農作物などの一次産品の出荷に特化したプランがあり、荷物をバンドで結束した場合の送料の計算機能や、日ごとの出荷量が確認できるカレンダー機能、リピーター向けのFAX注文書など、業務に役立つさまざまな機能が提供されています。
まとめ
通販システムは、商品選択から決済、在庫管理、顧客対応まで、EC運営に必要なすべての機能を備えたツールです。システムごとに異なる強みや特徴があるため、販売する商品や事業規模、販売形態などに応じて最適なツールを選びましょう。個人事業主や中小企業に適したプランが充実しているものから、大規模事業に対応した高度な機能があるシステムや、業界特有のニーズに対応したシステムがあります。
システムを比較する際には、機能はもちろんのこと、カスタマイズ性やサポート体制、セキュリティ、モバイル対応、マーケティング機能など、多角的な視点から検討することが重要です。自社に適した通販カートシステムを導入して、スムーズなEC事業運営を実現しましょう。
よくある質問
通販システムとECサイト構築ツールの違いとは?
通販システムが、商品選択、決済、在庫管理、配送など、ECサイト運営に必要なプロセスをサポートするツールである一方で、ECサイト構築ツールは、主にサイトのデザインや立ち上げを支援するための機能を提供しています。

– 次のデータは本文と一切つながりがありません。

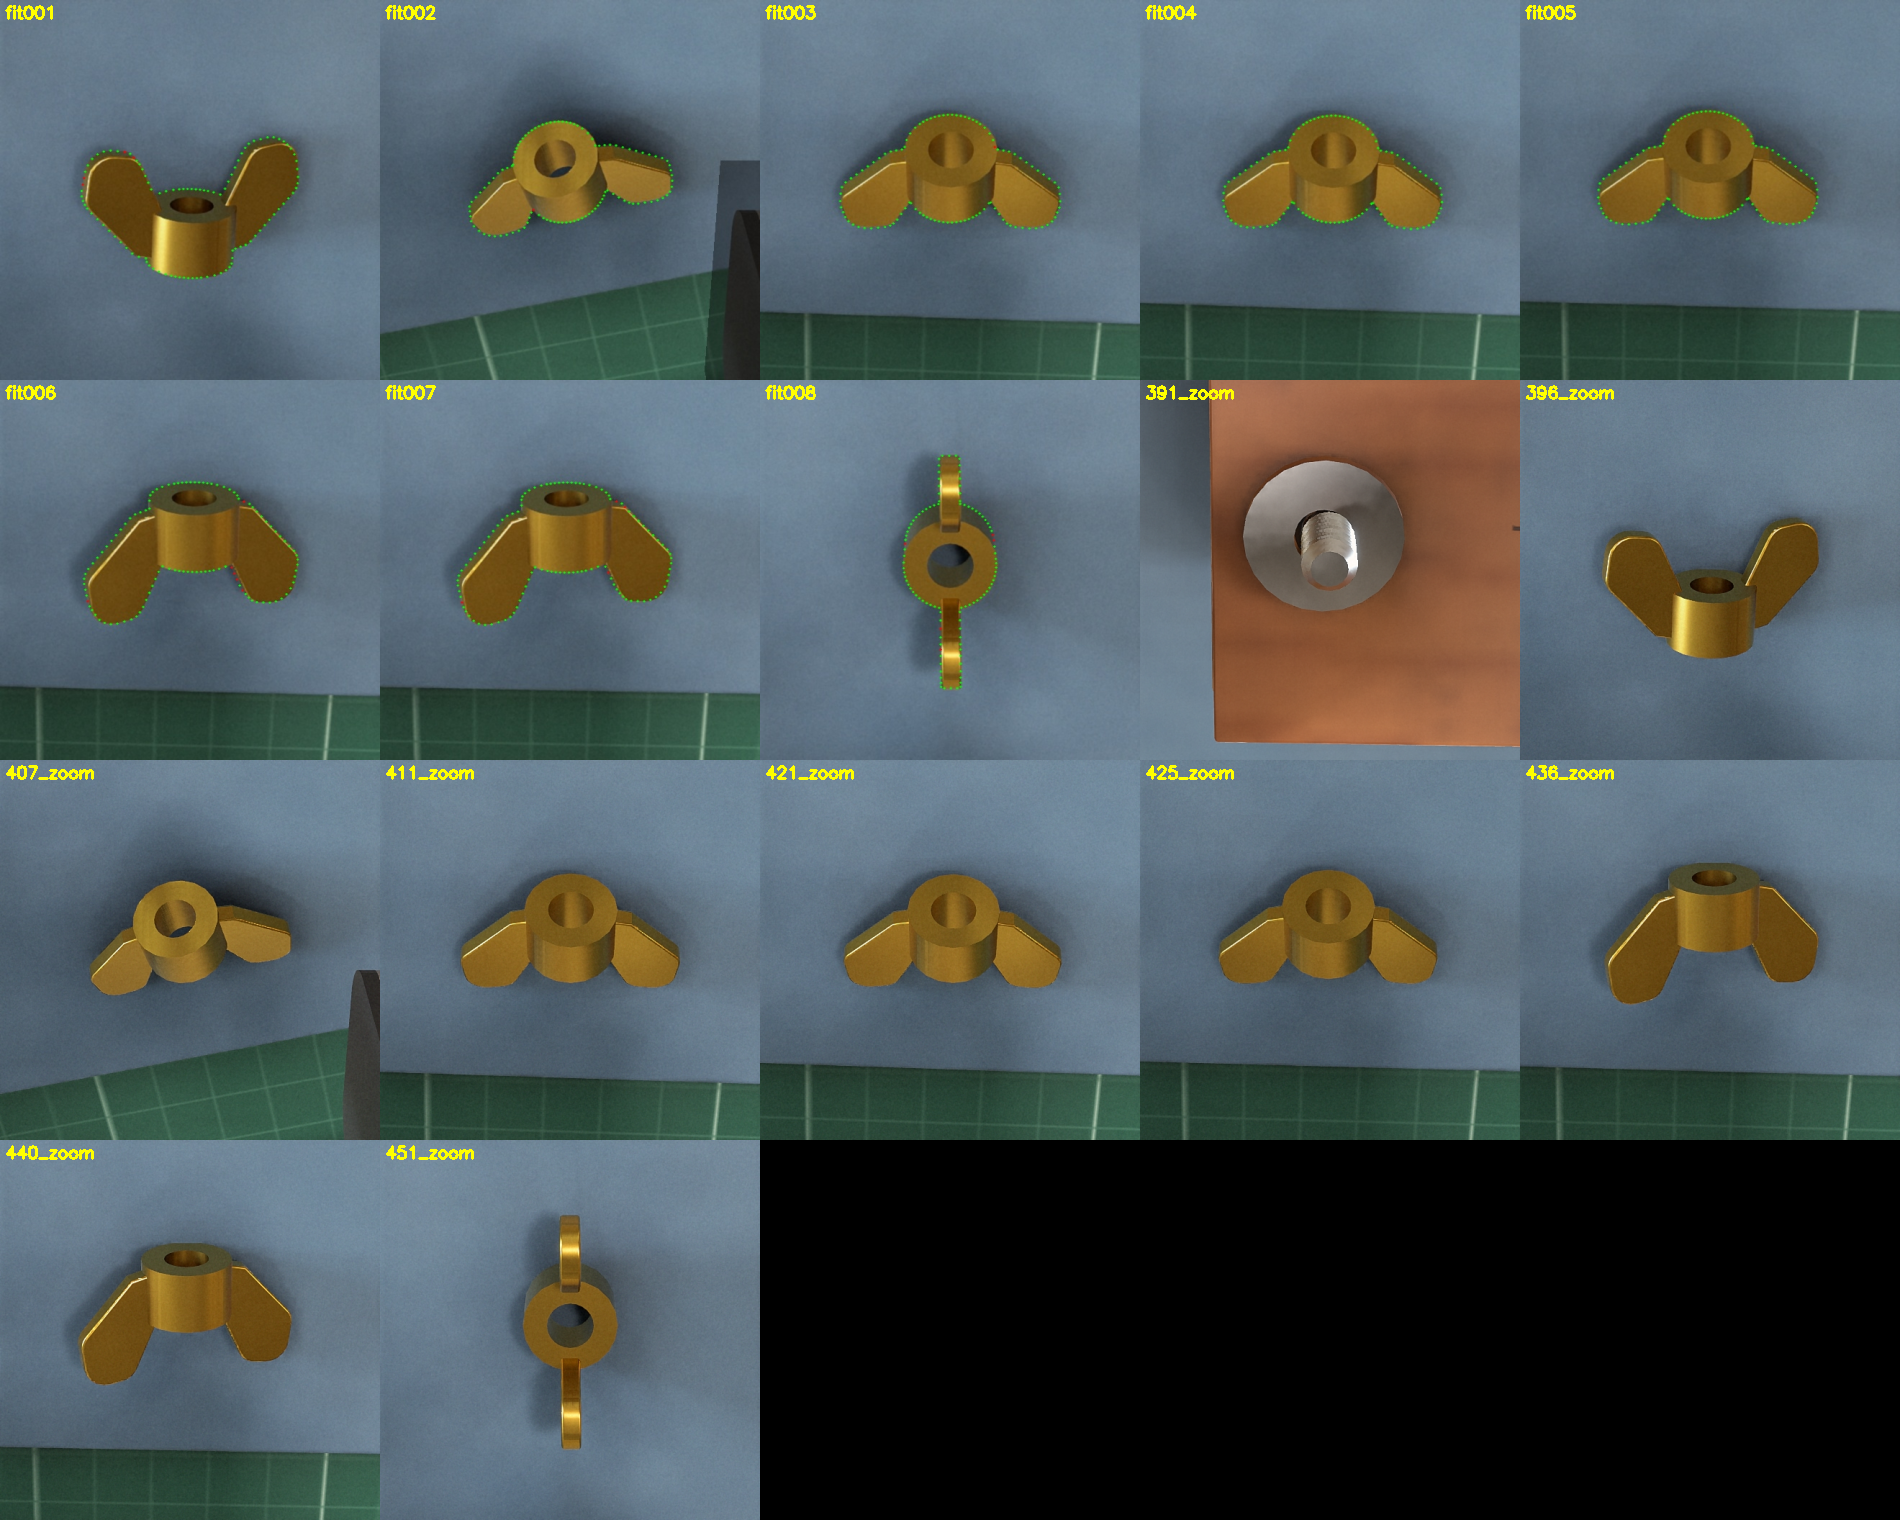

通販システムは、ECサイトの構築機能を含んでいる場合がほとんどのため、一つのサービスで両方の機能を利用できる場合が多いです。
越境ECに適したシステムは?
越境ECには、多言語対応や複数通貨での決済に対応しているShopifyがおすすめです。海外展開を視野に入れたマーケティング機能も充実しています。
Shopifyはサブスクリプション型の販売に対応している?
はい。Shopifyは、サブスクリプション型の販売にも対応しています。